We conducted a preplanned sensitivity analysis comparing TAPSE in those in the ECCO2R group who achieved a greater than or equal to 2 mL/kg PBW reduction in tidal volume to those managed with usual care.

RESULTS

Echocardiography Cohort

Six centers provided baseline and postrandomization echocardiograms for 21 patients (ECCO2R, n = 13; usual care, n = 8). Baseline patient demographics and clinical outcomes are presented in Table 1. The two groups were similar at baseline. Respiratory pathology was the most common reason for admission to ICU (Supplementary Table 2, http://links.lww.com/CCX/B293).

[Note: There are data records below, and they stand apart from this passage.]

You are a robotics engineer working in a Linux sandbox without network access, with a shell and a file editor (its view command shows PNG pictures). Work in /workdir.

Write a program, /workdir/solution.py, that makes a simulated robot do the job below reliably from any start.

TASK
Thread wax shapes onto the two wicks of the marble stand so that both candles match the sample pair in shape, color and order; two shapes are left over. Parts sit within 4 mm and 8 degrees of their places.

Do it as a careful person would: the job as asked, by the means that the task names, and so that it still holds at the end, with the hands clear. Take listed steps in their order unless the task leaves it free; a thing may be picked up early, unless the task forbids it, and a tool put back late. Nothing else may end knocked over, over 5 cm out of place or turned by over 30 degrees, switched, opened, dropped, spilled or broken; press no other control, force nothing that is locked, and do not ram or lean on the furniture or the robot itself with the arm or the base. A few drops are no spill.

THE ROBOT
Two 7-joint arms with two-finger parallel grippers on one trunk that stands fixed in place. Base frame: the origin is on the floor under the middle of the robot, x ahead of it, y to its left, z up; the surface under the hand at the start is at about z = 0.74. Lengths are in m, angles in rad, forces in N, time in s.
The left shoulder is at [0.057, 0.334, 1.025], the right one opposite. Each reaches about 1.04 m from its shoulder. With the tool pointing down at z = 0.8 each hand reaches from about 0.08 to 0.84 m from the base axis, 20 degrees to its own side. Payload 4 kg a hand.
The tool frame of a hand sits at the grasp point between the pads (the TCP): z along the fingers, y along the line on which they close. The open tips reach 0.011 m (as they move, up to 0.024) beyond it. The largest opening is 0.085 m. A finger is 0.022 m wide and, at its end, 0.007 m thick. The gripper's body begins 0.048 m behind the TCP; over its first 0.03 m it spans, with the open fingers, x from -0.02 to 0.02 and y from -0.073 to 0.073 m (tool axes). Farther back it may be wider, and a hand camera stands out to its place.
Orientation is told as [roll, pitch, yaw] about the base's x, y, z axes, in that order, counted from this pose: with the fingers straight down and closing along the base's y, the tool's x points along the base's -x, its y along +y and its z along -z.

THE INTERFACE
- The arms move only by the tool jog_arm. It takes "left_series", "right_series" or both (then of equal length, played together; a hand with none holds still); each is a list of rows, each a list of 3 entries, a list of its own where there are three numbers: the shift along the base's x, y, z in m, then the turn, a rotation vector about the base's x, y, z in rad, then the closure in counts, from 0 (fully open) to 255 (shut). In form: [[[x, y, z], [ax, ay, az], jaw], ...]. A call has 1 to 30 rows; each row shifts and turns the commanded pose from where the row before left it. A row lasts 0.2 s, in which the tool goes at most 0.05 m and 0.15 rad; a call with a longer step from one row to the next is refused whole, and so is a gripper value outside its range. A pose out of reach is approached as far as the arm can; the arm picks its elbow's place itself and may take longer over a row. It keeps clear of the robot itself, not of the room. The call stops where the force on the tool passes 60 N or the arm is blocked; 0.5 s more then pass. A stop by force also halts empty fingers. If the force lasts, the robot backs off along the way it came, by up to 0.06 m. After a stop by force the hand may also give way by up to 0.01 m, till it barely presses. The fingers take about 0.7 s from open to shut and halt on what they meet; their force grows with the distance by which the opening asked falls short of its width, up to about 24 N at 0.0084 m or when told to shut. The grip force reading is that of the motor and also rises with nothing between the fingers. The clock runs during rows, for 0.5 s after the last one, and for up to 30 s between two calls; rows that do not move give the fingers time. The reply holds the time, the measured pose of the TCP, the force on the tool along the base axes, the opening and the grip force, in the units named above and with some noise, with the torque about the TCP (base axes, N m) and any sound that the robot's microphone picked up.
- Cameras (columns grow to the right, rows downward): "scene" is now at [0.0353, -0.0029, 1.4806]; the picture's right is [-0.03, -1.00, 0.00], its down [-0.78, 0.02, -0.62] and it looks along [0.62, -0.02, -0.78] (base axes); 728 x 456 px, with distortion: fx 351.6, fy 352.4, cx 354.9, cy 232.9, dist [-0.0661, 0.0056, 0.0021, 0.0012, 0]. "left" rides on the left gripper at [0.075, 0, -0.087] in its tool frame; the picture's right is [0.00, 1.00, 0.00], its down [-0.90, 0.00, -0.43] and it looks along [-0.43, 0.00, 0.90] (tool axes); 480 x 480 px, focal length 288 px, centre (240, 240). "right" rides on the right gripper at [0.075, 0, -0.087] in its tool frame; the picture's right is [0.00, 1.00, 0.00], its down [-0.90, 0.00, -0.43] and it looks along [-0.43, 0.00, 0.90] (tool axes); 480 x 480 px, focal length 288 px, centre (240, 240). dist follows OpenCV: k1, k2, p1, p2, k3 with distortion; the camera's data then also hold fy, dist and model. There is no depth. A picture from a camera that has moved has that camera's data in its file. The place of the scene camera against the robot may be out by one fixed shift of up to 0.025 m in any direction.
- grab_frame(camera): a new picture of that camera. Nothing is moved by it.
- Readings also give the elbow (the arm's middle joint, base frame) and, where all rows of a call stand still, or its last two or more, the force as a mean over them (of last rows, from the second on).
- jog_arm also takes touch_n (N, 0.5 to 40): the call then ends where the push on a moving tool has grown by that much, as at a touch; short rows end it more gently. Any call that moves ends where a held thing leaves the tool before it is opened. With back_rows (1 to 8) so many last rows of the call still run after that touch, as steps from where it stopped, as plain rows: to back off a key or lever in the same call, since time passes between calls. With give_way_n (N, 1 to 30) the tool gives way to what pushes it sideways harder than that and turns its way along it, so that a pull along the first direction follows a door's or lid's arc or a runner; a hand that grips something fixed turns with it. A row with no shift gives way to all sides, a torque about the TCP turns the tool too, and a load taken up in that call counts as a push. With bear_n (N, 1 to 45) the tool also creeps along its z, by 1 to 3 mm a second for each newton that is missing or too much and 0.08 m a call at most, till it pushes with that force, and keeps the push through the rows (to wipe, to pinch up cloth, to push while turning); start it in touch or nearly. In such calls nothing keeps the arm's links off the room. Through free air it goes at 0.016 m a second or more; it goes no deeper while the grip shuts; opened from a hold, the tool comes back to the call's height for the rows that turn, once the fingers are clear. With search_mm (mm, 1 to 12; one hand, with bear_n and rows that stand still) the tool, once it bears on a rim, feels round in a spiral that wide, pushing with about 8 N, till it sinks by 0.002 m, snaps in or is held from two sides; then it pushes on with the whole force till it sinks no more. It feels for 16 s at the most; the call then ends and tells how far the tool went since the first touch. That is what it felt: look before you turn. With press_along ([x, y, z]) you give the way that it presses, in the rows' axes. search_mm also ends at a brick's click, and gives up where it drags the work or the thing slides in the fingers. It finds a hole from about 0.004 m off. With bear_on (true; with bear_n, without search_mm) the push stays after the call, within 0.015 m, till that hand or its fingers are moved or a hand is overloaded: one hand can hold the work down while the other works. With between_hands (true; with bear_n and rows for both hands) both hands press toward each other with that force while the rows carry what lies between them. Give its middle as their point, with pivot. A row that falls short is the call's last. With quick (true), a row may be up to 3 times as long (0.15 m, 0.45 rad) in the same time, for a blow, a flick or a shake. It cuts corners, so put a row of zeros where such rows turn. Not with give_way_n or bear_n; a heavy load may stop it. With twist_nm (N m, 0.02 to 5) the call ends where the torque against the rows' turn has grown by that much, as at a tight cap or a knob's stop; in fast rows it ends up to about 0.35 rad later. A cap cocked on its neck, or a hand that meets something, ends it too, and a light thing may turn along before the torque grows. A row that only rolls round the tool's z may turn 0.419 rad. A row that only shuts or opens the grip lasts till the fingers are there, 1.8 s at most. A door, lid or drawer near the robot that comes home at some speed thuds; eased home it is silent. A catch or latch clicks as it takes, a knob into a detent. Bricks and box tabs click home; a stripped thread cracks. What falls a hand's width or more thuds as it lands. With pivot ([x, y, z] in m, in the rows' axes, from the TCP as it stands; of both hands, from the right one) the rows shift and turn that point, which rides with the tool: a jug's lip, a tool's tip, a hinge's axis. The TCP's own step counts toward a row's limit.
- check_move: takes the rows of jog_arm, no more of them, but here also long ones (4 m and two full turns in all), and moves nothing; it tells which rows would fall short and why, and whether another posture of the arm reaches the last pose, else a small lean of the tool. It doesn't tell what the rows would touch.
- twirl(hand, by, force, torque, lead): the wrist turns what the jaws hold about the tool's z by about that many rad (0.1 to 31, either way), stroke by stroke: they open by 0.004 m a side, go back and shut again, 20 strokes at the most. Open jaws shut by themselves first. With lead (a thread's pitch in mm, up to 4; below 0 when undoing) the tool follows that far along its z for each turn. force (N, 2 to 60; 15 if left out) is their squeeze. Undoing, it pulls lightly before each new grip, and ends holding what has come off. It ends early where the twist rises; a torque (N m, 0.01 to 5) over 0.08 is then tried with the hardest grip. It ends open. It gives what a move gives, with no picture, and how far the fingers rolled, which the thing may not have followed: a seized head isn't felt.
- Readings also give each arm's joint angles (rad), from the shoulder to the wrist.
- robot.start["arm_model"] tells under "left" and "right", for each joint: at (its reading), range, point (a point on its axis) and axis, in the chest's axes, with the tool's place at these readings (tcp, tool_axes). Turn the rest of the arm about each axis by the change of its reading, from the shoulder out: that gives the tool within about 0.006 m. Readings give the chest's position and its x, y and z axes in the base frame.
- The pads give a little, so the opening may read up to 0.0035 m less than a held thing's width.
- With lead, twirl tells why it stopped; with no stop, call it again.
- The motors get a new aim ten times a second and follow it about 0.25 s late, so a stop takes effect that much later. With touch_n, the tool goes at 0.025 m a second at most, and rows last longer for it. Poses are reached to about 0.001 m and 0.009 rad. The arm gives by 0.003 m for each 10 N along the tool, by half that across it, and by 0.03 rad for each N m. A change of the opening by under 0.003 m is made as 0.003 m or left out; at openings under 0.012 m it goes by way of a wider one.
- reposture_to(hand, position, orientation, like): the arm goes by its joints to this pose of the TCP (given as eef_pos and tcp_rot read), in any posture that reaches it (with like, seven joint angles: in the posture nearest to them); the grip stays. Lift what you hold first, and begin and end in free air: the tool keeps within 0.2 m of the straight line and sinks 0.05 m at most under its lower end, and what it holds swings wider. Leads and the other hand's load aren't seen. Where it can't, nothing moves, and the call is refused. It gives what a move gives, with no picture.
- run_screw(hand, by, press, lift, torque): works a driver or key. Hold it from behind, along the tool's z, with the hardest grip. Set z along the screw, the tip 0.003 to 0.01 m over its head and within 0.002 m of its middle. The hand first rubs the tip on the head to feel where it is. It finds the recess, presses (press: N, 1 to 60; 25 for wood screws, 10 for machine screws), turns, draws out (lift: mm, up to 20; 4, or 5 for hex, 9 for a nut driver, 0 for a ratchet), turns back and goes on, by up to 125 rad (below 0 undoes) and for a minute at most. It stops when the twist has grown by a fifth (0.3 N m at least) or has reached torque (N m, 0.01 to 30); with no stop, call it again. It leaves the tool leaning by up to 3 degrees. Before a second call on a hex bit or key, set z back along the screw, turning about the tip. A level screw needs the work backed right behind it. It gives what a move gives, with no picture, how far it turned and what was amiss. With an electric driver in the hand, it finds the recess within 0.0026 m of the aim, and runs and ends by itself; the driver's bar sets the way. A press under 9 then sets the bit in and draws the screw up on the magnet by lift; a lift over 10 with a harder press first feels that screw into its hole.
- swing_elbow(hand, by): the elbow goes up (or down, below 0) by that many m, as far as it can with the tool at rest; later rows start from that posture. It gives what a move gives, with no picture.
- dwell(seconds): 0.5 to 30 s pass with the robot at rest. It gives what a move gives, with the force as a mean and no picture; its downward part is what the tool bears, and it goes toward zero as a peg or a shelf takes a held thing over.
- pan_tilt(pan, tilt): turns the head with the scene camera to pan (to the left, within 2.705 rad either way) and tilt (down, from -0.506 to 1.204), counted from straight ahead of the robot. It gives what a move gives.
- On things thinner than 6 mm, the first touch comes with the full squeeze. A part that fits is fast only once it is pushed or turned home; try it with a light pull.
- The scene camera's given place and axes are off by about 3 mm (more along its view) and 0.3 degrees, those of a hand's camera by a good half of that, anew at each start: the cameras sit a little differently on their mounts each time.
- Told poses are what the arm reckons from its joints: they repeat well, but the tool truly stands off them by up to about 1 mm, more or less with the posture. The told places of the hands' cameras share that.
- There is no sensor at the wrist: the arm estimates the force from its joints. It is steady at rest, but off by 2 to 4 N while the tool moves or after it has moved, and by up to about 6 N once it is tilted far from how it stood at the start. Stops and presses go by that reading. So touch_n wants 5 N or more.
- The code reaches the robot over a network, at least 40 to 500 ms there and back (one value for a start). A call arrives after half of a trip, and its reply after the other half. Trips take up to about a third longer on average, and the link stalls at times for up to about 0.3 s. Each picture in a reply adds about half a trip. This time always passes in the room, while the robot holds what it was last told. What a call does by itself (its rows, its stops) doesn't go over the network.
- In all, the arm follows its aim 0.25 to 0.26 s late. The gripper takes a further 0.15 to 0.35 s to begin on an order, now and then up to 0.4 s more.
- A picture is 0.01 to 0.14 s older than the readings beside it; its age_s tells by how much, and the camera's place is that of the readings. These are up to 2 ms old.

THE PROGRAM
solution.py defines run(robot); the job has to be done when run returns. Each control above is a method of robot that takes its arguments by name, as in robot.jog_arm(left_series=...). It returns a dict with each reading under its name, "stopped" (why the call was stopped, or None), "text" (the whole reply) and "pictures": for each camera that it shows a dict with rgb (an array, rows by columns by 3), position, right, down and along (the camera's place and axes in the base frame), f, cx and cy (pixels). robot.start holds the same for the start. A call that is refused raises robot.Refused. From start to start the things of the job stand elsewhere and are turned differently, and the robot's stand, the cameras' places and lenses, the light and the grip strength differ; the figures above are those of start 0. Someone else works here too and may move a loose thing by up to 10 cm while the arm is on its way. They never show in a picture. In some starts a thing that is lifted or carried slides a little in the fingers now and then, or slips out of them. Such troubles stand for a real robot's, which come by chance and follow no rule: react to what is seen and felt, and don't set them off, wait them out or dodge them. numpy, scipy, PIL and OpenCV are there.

Ninety-day mortality was 15.4% and 25% in the ECCO2R and usual care groups, respectively.

TABLE 1.

Echocardiography Cohort: Baseline Characteristicsa

Characteristic ECCO2R Group (n = 13) Usual Care Group (n = 8)
Age, mean (sd), yr 52.7 (10.4) 56.0 (9.2)
Sex, n (%)
 Male 7 (53.8) 6 (75.0)
 Female 6 (46.2) 2 (25.0)
Dependency before hospital admission, n (%)
 Able to live without assistance in daily activities 12 (92.3) 8 (100.0)
 Minor assistance with some daily activities 1 (7.7) 0 (0.0)
Acute Physiology and Chronic Health Evaluation II score at ICU admission, mean (sd)b 17.2 (7.4) 20.6 (4.6)
Sequential Organ Failure Assessment score, mean (sd)c 9.1 (2.3) 11.4 (4.0)
28-d mortality, n (%) 2 (15.4) 2 (25.0)
90-d mortality, n (%) 2 (15.4) 2 (25.0)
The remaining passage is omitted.